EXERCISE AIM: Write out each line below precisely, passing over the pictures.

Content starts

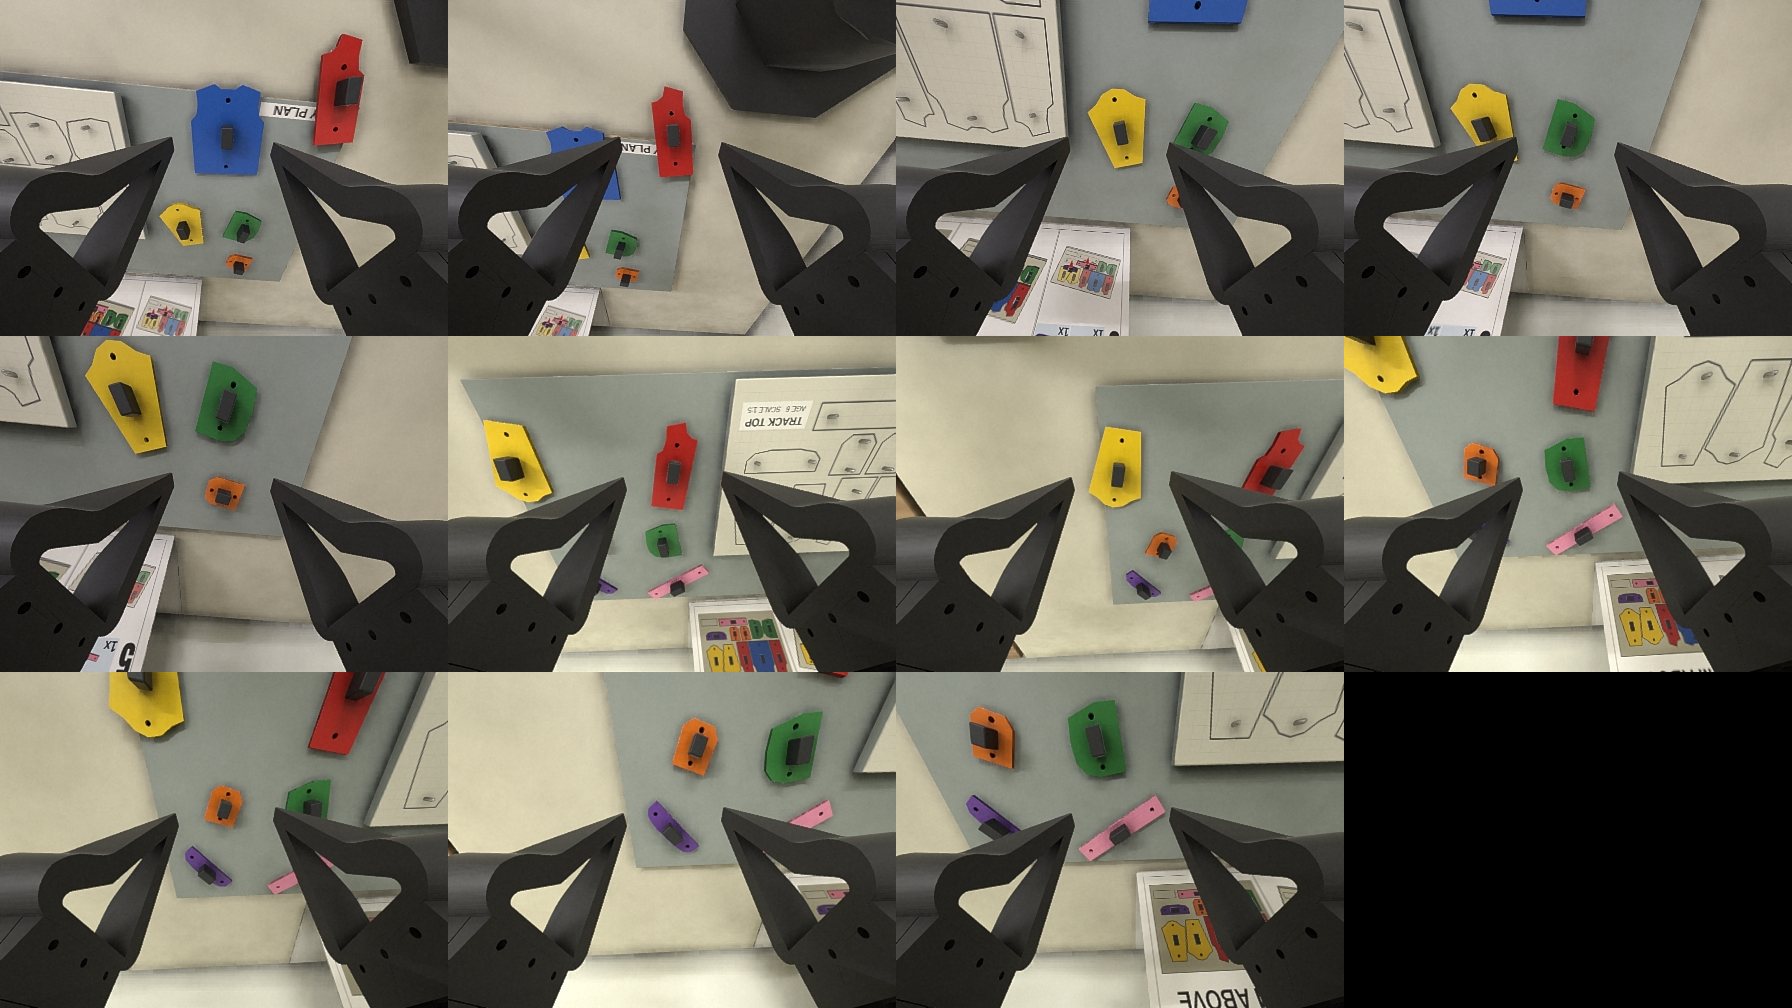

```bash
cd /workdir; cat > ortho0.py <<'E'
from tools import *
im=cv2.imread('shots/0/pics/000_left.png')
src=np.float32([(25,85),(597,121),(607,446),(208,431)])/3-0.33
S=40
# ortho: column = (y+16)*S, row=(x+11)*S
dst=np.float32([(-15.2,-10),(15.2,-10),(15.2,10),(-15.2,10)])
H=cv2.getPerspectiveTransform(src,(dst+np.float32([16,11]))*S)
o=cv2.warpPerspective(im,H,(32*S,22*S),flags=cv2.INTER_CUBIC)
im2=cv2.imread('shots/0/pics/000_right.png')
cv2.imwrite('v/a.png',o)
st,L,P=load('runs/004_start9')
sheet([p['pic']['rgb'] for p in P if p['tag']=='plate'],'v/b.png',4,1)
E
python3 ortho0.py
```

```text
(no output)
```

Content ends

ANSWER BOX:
```bash
cd /workdir; cat > ortho0.py <<'E'
from tools import *
im=cv2.imread('shots/0/pics/000_left.png')
src=np.float32([(25,85),(597,121),(607,446),(208,431)])/3-0.33
S=40
# ortho: column = (y+16)*S, row=(x+11)*S
dst=np.float32([(-15.2,-10),(15.2,-10),(15.2,10),(-15.2,10)])
H=cv2.getPerspectiveTransform(src,(dst+np.float32([16,11]))*S)
o=cv2.warpPerspective(im,H,(32*S,22*S),flags=cv2.INTER_CUBIC)
im2=cv2.imread('shots/0/pics/000_right.png')
cv2.imwrite('v/a.png',o)
st,L,P=load('runs/004_start9')
sheet([p['pic']['rgb'] for p in P if p['tag']=='plate'],'v/b.png',4,1)
E
python3 ortho0.py
```

```text
(no output)
```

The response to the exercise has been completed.